More than 24 years after it first hit the airwaves of a perplexed BBC and delighted jaded science-fiction comedy viewers near and far, Red Dwarf made a triumphant return to television in the final quarter of 2012 — only this time, under the compassionate guidance of Dave TV (no, not the fictitious David Lee Roth network from the mid '80s). Previously, the Boys from the Dwarf had made a minor comeback with a three-part special in 2009, subtitled Back to Earth, which took place nine years after Series VIII — which concluded with a cliffhanger many hoped would be resolved — as well as well after what would have been Series X had the series kept running full-time.
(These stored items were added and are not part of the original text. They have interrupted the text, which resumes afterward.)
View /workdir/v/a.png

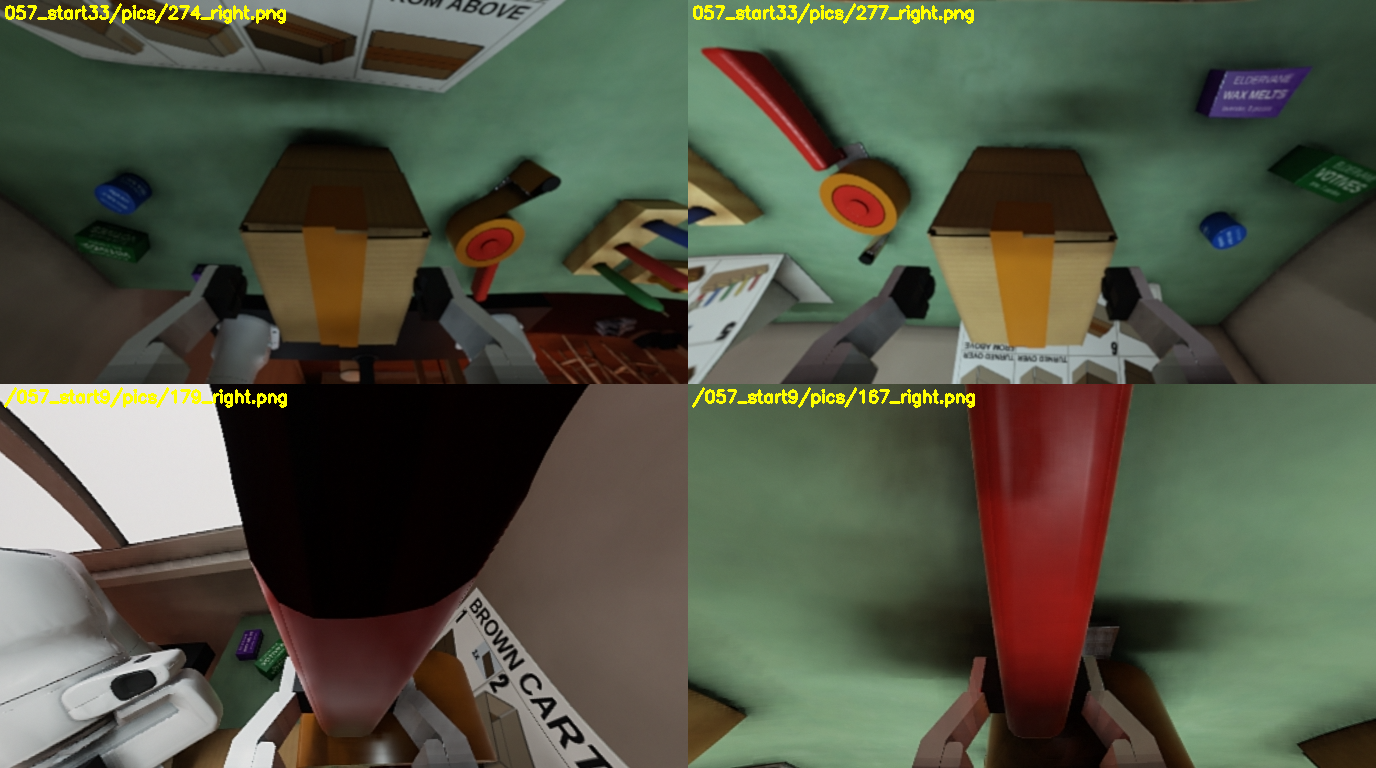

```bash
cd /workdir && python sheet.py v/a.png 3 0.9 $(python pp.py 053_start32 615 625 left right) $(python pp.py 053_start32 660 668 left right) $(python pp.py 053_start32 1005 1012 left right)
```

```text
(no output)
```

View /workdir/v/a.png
Red Dwarf did not run full-time, of course (it never did from the get-go), so fans knew well enough to take what they could get and not complain (well, the fanboys probably did, but we won't go into that). And then, out of the blue, Red Dwarf X appeared — presumably stretching the sci-fi/comedy continuum out of shape still further than before in a completely deliberate manner. Well, that, or writer/producer/director Doug Naylor wisely realized that his performers weren't getting any younger after all these years, which more than likely made the joke of the still non-existent Series IX even funnier to him. In fact, for those of you who absolutely must know what happened at the conclusion of Series VIII, it's briefly allured to here — in a subtly hilarious manner that only a show like Red Dwarf could pull off.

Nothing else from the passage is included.